IN FOCUS
Communal Violence Bill
By Shaina NC
In a country that has seen much communal strife, the under-draft Prevention of Communal and Targeted Violence Bill, 2011, is remarkable for its brazen determination to discriminate against a vast majority of people in this country.
We will not debating here the extra-constitutional nature of the National Advisory Council (whose brainchild this Bill is) here, as that’s a subject of intense debate itself. The discriminatory nature of the Bill strongly cements perception of minority appeasement for electoral gains. But that’s something we’ve come to expect from many political parties that have turned appeasement into a fine art?
First, a ‘victim’ as per this Bill is not a stand-alone descriptor, but includes a modifier of belonging to a ‘group as defined under this Bill’. And a ‘group’ is defined as a religious or linguistic minority in a state of the Union, or a Scheduled Caste or Tribe as defined in Article 366 of the Constitution.
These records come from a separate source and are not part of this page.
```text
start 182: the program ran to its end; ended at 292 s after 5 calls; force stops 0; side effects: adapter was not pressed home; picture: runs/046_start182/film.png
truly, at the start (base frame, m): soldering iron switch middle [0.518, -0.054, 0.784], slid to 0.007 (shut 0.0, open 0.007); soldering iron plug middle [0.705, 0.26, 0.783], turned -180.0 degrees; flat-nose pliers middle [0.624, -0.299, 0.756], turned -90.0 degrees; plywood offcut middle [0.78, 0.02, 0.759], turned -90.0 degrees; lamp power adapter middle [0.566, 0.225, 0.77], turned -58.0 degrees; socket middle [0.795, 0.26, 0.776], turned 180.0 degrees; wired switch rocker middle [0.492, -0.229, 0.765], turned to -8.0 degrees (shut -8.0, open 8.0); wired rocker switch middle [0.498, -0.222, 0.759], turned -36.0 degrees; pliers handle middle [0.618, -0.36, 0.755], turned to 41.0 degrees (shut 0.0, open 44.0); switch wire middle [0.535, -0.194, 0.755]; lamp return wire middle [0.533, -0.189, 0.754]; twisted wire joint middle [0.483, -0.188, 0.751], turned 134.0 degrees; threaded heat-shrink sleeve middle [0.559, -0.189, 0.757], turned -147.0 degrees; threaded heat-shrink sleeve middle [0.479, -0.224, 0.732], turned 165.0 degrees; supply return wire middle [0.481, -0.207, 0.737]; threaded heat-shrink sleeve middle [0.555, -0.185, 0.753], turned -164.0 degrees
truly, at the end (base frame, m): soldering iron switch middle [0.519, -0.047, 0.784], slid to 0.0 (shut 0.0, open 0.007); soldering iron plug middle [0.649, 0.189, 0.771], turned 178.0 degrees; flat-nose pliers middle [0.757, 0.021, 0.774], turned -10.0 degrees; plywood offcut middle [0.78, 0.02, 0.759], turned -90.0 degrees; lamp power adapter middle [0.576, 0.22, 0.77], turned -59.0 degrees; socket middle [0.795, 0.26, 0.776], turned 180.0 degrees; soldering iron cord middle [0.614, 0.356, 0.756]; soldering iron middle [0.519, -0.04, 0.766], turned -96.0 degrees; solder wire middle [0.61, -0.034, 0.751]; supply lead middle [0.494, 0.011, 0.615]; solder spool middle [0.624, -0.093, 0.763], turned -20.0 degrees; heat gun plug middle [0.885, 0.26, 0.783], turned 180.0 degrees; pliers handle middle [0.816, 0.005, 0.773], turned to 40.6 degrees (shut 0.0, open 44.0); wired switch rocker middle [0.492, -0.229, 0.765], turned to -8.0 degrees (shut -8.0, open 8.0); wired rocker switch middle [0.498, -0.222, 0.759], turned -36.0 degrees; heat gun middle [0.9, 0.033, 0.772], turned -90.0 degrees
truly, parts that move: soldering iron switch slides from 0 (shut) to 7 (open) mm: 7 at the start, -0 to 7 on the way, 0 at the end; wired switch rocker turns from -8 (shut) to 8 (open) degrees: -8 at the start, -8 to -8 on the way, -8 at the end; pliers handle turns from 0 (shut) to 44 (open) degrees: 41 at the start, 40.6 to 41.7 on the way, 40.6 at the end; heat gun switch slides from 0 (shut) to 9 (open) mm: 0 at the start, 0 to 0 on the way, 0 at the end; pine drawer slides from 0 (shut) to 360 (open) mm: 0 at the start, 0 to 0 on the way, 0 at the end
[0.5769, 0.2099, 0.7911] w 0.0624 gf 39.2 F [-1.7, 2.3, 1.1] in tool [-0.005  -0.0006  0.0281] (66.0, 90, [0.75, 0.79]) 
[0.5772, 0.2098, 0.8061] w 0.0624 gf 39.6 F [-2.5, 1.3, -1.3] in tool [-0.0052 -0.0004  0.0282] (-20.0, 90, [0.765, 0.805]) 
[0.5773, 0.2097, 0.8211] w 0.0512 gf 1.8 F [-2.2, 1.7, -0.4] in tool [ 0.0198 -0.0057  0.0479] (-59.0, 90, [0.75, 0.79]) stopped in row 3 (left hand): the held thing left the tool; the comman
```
This seems a willful restrictive description of victimhood, and casts serious aspersions on the intent behind the proposed legislation. It clearly indicates a sinister agenda to tilt the scales in favour of a specific community to the detriment of the majority in the country, thus violating a basic tenet of equality before the law, as enshrined in Article 14 of the Constitution.
There is also another inherently fallacious assumption here, that the members of the majority community cannot be the victims of communal violence, and therefore not deserving of the legal redress and reparation that such instances warrant. To illustrate, the victims of the violence that followed the Godhra coach-burning incident are legitimate victims under this Bill, but not those poor souls who were fried alive when the coach was set afire. This also means that even if rape is committed by a member of the minority community against a woman member of the majority community during the course sectarian violence, the victim is not a victim under the provisions of this Bill. Doesn’t this create massive opportunities for misuse and settling personal scores? Isn’t this a mirror image of the draconian Hudood ordinances in Pakistan, something that we all like to castigate with all the intellectual and argumentative might at our disposal?
Another incendiary ingredient of the proposed Bill relates to provisions of evidence under Sections 73 and 74. In essence, these provisions presume that if hate propaganda or violence is committed or abetted or conspired by a member of the majority community against member(s) of a group, it is because of the latter’s belonging to such group. The clever legalese behind such drafting may not be entirely visible to most of us, but here’s an illustration. Even in a personal dispute that’s devoid of any communal colour, a member of the ‘group’ (as defined under this Bill) can lodge a complaint at the nearest police station under the provisions of this Bill against a member of the majority community, and it would be the responsibility of the latter to prove his / her innocence. In other words, a person will be deemed guilty unless proved otherwise. Doesn’t it contravene the democratic principles our country stands for?
The members of the NAC drafting this Bill, and their political masters seem to have deliberately overlooked several shameful incidents in India’s recent history, of which a few are worth mentioning here. Do they recall the horrendous plight of more than four lakh Kashmiri pandits, who were driven away from their ancestral homes, and confined to living at near-destitution levels in squalid camps? Wasn’t this another manifestation of ‘ethnic cleansing’ and gross violation of human rights? But then Kashmiri pandits do not constitute a ‘monetisable’ vote-bank. One of the greatest atrocity committed against members of the majority community was at Noakhali in 1946, where more than 5,000 innocent people were butchered, their women raped, and thousands forced to convert. A little further back, we have the instance of thousands butchered in Kerala by the Moplahs, with the Indian National Congress seeking to legitimise the pogrom as a class struggle.
Any piece of legislation, in a country as wide and diverse as ours, must be based on the abiding principle of equality, and it must comprise robust safeguards against misuse. The proposed Bill fails miserably on both counts. It smacks of blatant partisanship, and a thought-process so twisted that it can stem only from people with a dangerously skewed mindset. It potentially sows the seeds for decades of sectarian violence, thus setting back the country and all her advancements in various social and economic fields. An ideal piece of legislation must endorse a uniform code of conduct, irrespective of the perpetrator’s or victim’s religious or linguistic status. But even that seems quite utopian in the current scenario.
(The writer is a social activist and member of BJP National Executive. She is a fashion designer by profession.)